I am moved by you, that you were mother. No Mother, no you are not her. I see my self in you as in her grey eyes, smile at each other both curve up to the right. But yet I do not know you. I do not see my reflection in the tiny pieces of glass they glue to their figures.
Try to render their figure, try to clearly describe them and my mind fills with smoke. Choke out all knowledge with their violence, it cannot be my violence. I was told I had none. I feel an emptiness in…
Strain to understand. I cannot reach you where you are, beyond life. Like all others, I wish to walk from one room, and into another.
The seeds I planted late have stunted and I am kicking around forums and sending emails to former bosses. Claw my way into allowing my soul breath.
Crowd, all say the same things. They are slightly off on the round. It is not that they are wrong, it is that they provide no alternative.
I have been begging for help since words could escape my lips. The sea at an imbalance. …
Tongue swollen, we can no longer communicate
not that we really could before, I have been speaking the language of beasts. Nobody had told me.
You told me that the only option for you, was death. You could not turn, but only watch others around you, me included, spinning around and around like tops. You couldn’t turn your head.

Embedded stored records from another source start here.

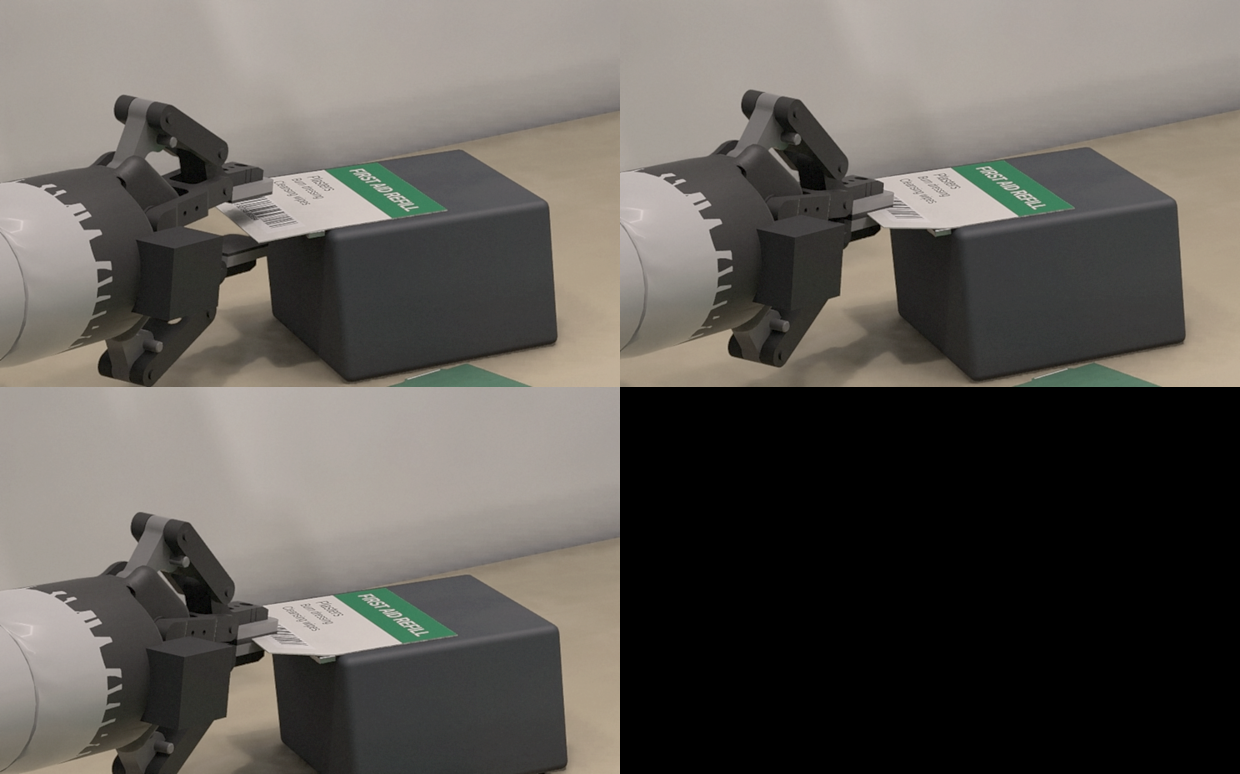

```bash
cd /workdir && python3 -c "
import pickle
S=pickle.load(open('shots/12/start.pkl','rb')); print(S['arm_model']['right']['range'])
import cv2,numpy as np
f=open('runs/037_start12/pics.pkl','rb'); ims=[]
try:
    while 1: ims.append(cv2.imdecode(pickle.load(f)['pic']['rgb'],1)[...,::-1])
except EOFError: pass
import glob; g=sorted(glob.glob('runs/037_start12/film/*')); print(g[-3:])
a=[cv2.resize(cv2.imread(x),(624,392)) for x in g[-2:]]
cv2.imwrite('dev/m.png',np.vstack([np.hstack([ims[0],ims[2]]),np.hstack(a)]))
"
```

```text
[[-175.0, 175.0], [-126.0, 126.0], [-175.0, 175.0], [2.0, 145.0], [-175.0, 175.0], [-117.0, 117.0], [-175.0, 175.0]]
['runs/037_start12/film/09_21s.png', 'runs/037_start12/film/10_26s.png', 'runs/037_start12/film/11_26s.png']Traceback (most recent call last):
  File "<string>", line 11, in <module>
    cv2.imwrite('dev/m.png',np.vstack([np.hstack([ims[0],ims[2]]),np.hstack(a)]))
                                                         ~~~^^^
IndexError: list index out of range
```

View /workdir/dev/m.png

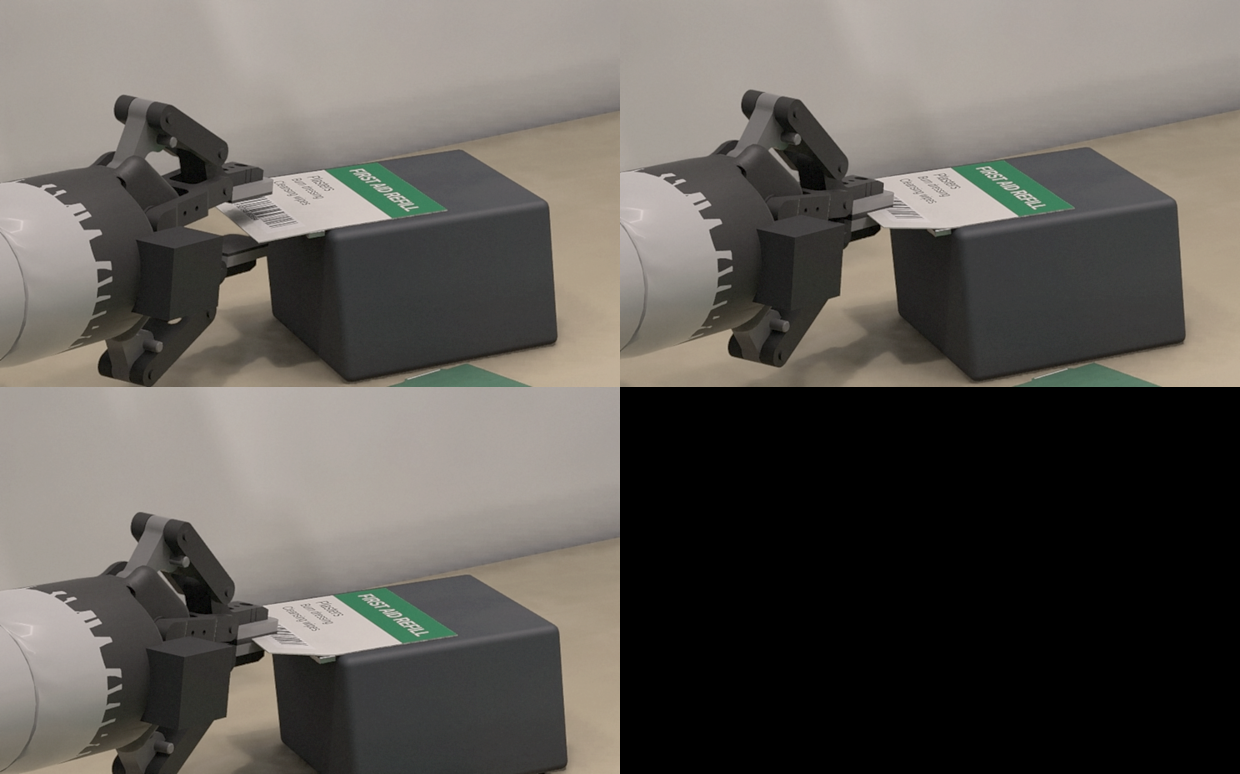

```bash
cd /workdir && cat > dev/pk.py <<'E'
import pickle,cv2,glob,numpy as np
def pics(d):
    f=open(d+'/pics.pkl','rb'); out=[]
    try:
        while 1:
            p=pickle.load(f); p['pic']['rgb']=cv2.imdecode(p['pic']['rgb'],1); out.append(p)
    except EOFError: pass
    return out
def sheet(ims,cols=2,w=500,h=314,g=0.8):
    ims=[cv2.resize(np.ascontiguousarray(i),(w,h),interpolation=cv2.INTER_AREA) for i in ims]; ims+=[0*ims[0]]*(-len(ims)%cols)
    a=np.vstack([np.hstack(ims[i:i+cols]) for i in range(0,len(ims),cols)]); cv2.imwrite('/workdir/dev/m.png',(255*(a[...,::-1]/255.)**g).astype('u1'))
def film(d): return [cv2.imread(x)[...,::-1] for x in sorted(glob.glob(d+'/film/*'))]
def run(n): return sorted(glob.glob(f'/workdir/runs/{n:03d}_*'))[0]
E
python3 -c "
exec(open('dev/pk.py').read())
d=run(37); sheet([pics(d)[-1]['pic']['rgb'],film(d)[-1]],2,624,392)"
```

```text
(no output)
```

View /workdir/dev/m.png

Winding film playing a story we were all forced to write, maybe you didn’t put the gun to our heads. Now you stand here, supervising, ensuring that the narrative plays out just as they told you it should.
The film sprockets…
It is a factory, it is cause and causing and making gifts
I am no worker I wear no collar of any pinks or blues or even whites
barred in I am trapped in fortress, like skull
Holding all of me together, glued together shattered pieces
Swarms of bees make more and more noise
do not say anything to me in here, they do not say anything
I have taken off my clothes and you remain
same as before in layered outfits, I am at risk like this, you know
I want more space on the road, or for it…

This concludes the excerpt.